Mississippi in the 1960s, when southerners were divided by race, Silas and Larry, a colored boy and a white boy became friends . . . a secret friendship that both boys cherish. Children don't see color, they see love. Adults teach them how to hate and how to lie. The sins of the father reach out to try to destroy innocent children, long after fathers are dead in the grave . . . But truth always lies just beneath the surface, a faint whisper, waiting to be heard . . .
I've always liked Robert Crais and he did a great job with TAKEN. Every mother's worst nightmare is to have her child taken . . . whether the child is grown or not . . . all the twists and turns in tracking down the kidnappers and retrieving the college student who was taken will keep you alert and listening . . .
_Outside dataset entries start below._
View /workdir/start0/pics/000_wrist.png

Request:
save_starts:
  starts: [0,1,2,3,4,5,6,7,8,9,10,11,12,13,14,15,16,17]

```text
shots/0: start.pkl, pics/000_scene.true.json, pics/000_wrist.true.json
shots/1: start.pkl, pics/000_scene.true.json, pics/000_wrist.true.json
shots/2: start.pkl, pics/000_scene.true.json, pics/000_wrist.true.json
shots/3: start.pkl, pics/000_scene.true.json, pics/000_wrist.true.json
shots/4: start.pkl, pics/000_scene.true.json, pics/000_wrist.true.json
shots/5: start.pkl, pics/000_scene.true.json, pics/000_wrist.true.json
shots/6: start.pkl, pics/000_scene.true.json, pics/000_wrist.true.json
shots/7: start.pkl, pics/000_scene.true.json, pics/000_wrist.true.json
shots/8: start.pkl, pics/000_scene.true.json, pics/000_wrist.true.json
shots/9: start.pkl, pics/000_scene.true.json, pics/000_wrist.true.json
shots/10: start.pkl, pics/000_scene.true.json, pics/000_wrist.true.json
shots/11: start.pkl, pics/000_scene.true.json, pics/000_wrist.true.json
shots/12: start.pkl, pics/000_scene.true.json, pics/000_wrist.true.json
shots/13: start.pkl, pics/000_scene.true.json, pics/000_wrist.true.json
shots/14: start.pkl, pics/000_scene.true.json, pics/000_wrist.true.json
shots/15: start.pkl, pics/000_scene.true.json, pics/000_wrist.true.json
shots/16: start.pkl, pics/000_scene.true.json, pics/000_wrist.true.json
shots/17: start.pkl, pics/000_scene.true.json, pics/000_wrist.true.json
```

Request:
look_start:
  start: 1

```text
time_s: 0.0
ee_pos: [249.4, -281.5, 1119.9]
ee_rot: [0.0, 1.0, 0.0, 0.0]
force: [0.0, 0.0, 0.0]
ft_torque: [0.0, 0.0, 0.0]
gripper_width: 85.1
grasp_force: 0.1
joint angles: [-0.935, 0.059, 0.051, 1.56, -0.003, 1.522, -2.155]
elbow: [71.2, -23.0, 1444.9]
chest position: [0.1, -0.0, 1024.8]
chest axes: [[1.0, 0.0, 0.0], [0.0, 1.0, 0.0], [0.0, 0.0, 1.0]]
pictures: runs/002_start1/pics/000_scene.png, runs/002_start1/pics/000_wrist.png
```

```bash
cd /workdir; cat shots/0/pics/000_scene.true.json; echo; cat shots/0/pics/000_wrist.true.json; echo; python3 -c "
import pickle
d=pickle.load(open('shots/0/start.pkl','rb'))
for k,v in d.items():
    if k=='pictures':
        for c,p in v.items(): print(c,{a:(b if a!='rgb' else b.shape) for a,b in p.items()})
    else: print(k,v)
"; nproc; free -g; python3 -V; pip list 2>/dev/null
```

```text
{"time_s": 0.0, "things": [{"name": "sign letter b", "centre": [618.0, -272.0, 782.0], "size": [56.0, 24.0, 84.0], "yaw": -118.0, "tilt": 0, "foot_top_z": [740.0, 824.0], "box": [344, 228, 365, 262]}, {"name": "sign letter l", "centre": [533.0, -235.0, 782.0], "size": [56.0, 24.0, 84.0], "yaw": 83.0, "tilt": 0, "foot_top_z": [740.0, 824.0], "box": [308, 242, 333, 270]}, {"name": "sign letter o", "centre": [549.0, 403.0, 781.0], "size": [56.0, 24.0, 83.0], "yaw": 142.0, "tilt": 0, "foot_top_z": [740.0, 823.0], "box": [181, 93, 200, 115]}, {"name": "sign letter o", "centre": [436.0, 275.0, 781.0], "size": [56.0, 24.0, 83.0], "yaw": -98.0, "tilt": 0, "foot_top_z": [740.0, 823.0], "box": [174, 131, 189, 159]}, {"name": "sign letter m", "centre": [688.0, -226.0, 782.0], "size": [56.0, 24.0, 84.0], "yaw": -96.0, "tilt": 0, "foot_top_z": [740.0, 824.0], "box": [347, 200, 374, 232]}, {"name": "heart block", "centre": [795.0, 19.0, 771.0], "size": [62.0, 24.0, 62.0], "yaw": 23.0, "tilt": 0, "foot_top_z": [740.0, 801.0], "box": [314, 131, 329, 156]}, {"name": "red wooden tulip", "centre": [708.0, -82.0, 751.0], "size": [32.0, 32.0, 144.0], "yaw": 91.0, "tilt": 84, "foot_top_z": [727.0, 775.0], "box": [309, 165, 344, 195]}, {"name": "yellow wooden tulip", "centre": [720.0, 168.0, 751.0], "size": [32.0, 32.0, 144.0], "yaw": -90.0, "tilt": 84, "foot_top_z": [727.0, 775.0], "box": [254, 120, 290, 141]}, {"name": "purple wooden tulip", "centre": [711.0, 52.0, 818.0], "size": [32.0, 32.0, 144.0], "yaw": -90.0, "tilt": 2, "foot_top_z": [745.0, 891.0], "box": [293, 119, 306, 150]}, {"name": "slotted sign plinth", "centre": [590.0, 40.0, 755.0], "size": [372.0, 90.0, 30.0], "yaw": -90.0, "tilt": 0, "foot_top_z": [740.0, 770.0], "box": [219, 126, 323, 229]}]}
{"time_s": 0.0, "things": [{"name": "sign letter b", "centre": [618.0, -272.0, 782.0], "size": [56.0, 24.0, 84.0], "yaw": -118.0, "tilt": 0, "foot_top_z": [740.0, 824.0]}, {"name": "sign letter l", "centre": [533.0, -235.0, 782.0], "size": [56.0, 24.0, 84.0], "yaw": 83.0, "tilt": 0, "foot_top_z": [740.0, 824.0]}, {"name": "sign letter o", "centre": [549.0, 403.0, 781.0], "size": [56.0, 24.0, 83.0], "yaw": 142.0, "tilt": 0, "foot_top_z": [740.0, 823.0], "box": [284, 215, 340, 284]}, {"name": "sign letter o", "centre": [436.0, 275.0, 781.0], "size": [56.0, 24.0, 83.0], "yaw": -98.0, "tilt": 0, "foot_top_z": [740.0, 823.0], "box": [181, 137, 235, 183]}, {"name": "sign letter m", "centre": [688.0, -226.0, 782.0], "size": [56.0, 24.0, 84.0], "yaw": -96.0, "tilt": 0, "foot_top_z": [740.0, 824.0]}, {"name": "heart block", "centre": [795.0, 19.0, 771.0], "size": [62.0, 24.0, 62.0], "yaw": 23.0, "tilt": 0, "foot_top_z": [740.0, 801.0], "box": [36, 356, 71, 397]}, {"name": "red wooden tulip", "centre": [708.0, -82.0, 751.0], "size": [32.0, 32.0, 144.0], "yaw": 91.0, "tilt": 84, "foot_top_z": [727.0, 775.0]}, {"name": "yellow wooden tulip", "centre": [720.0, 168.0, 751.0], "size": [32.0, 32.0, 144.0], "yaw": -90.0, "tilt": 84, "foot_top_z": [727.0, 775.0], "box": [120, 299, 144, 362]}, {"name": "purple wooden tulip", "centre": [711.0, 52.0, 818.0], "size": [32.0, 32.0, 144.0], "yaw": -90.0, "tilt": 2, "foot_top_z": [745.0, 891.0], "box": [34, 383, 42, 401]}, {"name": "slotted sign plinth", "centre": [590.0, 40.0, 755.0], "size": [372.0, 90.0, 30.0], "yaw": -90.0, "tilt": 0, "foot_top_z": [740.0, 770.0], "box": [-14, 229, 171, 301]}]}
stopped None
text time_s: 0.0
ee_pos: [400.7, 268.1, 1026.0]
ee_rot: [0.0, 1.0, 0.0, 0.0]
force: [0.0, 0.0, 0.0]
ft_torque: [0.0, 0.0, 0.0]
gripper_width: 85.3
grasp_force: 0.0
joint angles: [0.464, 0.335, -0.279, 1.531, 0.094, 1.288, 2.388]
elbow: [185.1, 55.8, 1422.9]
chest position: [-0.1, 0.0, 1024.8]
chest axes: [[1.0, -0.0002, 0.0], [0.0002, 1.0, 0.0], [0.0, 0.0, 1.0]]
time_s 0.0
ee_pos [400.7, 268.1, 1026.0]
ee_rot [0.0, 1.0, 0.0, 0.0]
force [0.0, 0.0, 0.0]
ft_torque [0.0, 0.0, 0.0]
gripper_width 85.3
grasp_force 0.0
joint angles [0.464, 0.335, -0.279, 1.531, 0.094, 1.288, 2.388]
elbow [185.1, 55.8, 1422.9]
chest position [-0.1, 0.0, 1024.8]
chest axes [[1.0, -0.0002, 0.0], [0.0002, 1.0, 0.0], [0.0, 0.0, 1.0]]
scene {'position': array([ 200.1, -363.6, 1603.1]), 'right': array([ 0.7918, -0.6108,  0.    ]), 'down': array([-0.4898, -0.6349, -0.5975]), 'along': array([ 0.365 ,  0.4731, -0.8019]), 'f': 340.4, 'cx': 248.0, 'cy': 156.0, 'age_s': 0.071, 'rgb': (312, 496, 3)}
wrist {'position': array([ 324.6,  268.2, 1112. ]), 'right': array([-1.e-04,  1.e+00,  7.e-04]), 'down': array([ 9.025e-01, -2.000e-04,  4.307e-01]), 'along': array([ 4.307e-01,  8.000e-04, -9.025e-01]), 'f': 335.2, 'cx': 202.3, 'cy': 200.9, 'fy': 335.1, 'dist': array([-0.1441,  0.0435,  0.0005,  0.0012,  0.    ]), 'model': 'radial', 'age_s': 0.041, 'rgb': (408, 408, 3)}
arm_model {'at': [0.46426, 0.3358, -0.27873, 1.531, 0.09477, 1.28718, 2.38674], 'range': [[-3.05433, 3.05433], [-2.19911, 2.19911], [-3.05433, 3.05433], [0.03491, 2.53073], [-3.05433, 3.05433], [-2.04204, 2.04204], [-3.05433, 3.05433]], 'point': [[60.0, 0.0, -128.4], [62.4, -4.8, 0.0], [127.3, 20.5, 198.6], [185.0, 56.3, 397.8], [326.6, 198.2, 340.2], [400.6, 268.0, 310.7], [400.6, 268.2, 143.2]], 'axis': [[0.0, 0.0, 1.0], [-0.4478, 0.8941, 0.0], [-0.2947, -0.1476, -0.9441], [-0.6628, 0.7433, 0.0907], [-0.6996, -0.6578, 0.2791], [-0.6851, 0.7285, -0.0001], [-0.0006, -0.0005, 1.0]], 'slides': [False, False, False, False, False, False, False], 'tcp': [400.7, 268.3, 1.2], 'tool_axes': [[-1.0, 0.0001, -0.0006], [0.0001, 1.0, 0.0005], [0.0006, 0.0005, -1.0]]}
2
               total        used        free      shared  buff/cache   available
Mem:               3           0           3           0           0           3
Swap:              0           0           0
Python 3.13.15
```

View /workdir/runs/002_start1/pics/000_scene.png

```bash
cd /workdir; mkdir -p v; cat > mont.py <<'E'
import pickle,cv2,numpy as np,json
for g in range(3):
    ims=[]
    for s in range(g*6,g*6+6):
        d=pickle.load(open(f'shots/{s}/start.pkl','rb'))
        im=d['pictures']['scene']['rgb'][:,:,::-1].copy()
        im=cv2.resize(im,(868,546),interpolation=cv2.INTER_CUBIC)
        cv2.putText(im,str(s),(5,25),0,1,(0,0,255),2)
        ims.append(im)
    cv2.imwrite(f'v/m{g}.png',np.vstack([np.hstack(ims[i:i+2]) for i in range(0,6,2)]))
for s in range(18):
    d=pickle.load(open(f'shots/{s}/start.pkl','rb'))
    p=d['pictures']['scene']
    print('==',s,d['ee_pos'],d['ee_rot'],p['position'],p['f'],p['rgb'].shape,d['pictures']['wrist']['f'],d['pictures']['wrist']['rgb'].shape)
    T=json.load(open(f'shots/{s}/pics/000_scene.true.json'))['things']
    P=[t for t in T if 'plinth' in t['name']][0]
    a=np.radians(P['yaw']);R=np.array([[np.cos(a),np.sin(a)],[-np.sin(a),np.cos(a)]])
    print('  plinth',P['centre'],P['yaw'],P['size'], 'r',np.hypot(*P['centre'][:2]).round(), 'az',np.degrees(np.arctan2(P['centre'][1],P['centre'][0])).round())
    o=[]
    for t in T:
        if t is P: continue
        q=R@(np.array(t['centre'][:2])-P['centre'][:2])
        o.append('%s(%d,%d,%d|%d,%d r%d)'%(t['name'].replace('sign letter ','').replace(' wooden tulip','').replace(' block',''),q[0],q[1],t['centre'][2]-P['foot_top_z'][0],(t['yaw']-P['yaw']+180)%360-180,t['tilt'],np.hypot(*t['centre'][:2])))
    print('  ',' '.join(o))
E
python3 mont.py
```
This third book about the McCray family at Christmas time hit me hardest, I think, because as a mother, letting grown children go is really difficult . . . especially when they hurt or face obstacles. George is so level-headed when it comes to Todd making his own choices and mistakes. Mary Ann, like most mothers, has those invisible heart strings tied to Todd that keep her up at night and overwhelm her when she senses anything out of the ordinary with her son. Todd is mentally challenged, but he has a special gift with training dogs. When the town's animal shelter faces cutbacks due to the economy, no one knows what will happen to Todd's job there. Greg Kincaid's books are wonderful stories of not only dogs, but of families, community, and of people meeting the challenges of life together.